United Way Campaign Brings in $160,000
Community Service Center reaps $70,000
Boston University staff and faculty gave $160,547 to the University’s 2010 United Way campaign, nearly $70,000 of it directed straight to BU’s Community Service Center.
“Each year I’m impressed with the financial support pledged by the faculty and staff,” says BU’s United Way campaign chair Peter Fiedler (COM’77), vice president for administrative services. “This year we saw substantial backing for the outstanding work of the Boston University Community Service Center. As campaign chair, I couldn’t ask for more from my colleagues and extend my appreciation for their generosity.”
Sammantha Kramer, United Way campaign treasurer and a manager of operations in Human Resources, says that last year was the first year people could donate through the United Way to the Community Service Center (CSC), and that effort raised $12,000. This year, however, a “direct pass through” to the CSC was used, a method whereby the United Way waives its customary administrative fees, and monies given to the CSC increased almost sixfold.
“We tried to find a way to get people more excited,” says Kramer. “We got the United Way to serve as a pass through for us, and the response was amazing.”
Kramer said this year’s total was down a bit from last year’s, a dip she attributes to a move two years ago that shortened the campaign from 12 to 6 weeks and reduced the number of email solicitations. In 2008, she says, 677 people contributed $181,142, and in 2009, 638 donors gave $167,317. In 2010, there were 558 donors.

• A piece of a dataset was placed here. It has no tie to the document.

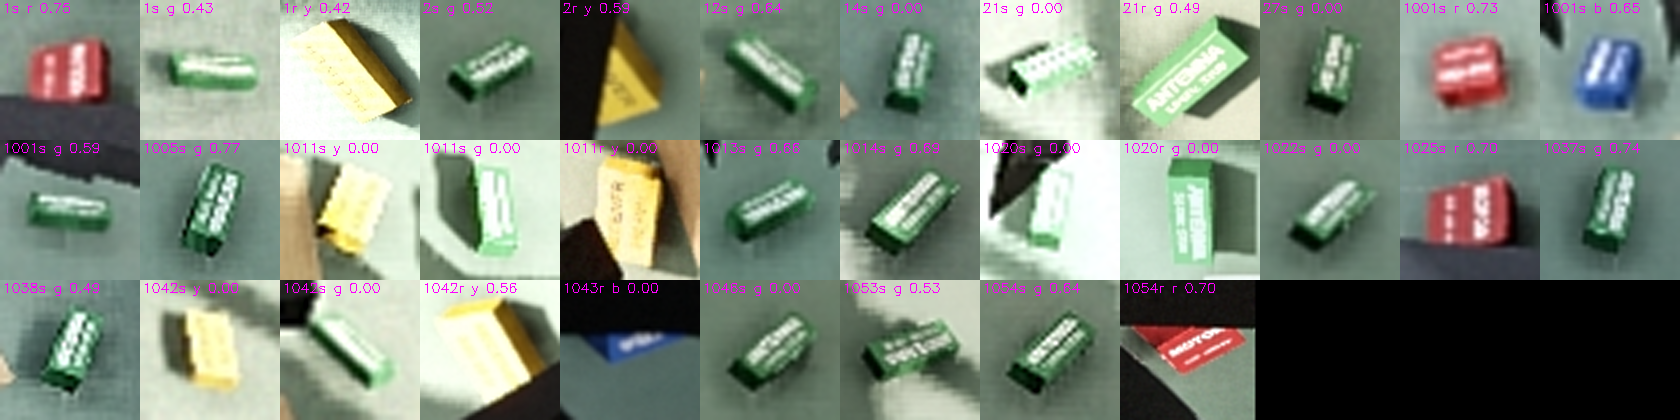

The CSC is home to 13 student-run service programs, including Children’s Theater, Project Hope, and Making Music. Last year, it had a base of over 3,000 volunteers, who contributed over 90,000 hours of service.
CSC director Lindsey P. Wyld Kotowicz (SED’07) says the United Way campaign money will help run all of the center’s programs. “The money will provide more opportunities for students to get involved,” says Kotowicz. “It will be used as scholarships for students who want to participate in the First Year Student Outreach Project or Alternative Spring Break, and it will help us put together more one-time events. All of these programs keep growing every year, and many students don’t have the money to pay out of pocket. The United Way money will let them do that.”